少し感謝の気持ちを抱きながらアイリスに微笑めば、そちらもまたにっこりと立ち上がる。
「あ、手袋、ありがとうございます。今度お返し致します。」
あぁ、と答えるお兄様が、どこか寂しい顔をした。
それに特に疑問も抱かず、アイリスに引かれる。
レストラン街路に入りアイリスについて行っている時にふと思い出す。
そういえば、グロウスリー街について調べるために見てた地図。
レストラン街に妙な通路があって…どこだったかしら。
「ここですわ!」
アイリスの目線の先にある、カフェ。
柔らかい色の木造とレンガでできたかわいらしいカフェ。
アイリスがここに来るだろうと先回りしたアイリスのメイドにより既に席は用意されていた。
中に入ってみれば、外観よりも広く見える店内。
内装にはレースやリボン、植物が多くあり、おとなしく女の子らしい雰囲気にどこか心が躍るようのが分かる。
年齢が上がるにつれ、ヴァイオレッテとしての自覚や、大公の婚約者としての自覚が芽生え、おとなしいものを無自覚に選ぶようになった。
だけど、こんな、可愛い女の子らしい雰囲気のものはいくつになっても好きで、こういうのを好きだと正直に言えたらいいななんて、可愛いから好きなんだと言うアイリスに微笑みながら思う。

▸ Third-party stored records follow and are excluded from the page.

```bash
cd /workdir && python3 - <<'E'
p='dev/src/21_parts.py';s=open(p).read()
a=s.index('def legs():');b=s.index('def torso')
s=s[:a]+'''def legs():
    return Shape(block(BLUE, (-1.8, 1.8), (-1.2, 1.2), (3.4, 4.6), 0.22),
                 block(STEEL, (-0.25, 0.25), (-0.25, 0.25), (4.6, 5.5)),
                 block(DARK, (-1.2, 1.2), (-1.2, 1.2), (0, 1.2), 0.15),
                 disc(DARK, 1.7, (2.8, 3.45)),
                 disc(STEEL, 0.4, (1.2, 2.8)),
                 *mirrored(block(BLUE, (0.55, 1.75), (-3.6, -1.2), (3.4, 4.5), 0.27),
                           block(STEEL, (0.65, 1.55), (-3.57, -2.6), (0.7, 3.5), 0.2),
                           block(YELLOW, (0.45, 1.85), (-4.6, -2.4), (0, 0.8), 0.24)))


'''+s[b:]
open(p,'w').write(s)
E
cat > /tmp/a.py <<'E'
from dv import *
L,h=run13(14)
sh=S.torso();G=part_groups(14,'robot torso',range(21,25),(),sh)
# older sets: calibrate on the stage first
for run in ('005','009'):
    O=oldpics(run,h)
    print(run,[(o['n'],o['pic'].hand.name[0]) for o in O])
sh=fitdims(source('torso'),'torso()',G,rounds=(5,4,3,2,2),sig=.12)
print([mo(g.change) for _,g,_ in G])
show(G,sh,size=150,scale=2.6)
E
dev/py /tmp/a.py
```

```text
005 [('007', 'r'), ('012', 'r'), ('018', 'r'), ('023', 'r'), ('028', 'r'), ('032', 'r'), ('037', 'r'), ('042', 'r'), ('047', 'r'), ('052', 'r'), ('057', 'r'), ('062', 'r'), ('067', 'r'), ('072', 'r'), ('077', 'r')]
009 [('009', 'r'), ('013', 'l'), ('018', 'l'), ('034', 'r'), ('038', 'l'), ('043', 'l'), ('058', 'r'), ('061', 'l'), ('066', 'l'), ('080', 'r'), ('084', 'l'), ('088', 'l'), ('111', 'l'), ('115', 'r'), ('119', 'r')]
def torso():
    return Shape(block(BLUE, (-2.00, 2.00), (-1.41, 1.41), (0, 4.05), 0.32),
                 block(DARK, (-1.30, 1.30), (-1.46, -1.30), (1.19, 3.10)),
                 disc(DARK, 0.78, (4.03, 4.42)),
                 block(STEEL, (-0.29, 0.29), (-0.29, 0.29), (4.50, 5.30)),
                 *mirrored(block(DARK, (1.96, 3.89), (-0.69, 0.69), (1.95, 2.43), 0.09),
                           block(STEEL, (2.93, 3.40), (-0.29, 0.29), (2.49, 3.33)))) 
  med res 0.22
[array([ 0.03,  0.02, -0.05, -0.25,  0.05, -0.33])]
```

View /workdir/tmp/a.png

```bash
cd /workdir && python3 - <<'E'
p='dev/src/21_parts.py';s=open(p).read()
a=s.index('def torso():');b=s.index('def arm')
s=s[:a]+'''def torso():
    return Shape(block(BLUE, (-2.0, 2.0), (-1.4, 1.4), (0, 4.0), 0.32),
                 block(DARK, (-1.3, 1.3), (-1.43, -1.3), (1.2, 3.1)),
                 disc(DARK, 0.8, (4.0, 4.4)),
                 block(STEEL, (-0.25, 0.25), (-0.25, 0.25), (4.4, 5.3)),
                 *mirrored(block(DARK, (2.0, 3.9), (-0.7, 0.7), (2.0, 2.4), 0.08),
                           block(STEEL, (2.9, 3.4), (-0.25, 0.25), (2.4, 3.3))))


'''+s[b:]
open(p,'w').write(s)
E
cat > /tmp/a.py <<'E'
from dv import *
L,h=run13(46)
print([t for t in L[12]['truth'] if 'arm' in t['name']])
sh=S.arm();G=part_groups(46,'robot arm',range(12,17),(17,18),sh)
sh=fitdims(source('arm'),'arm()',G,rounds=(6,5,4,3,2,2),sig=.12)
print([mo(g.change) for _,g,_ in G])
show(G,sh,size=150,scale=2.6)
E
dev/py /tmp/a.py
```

アイリスの好きだと言うパンケーキを紅茶と一緒に頼む。
お兄様は甘いものは得意じゃないからか、コーヒーを一杯。
アイリスの話を聞きながら、頼んだ商品を待つ。
ゆったりとした時間。
兄妹水入らずなんて、幼いころ以降初めてで、どこか緊張してしまったまま。
頭の片隅ではグロウスリー街について何も知らないままのことに引っかかったまま。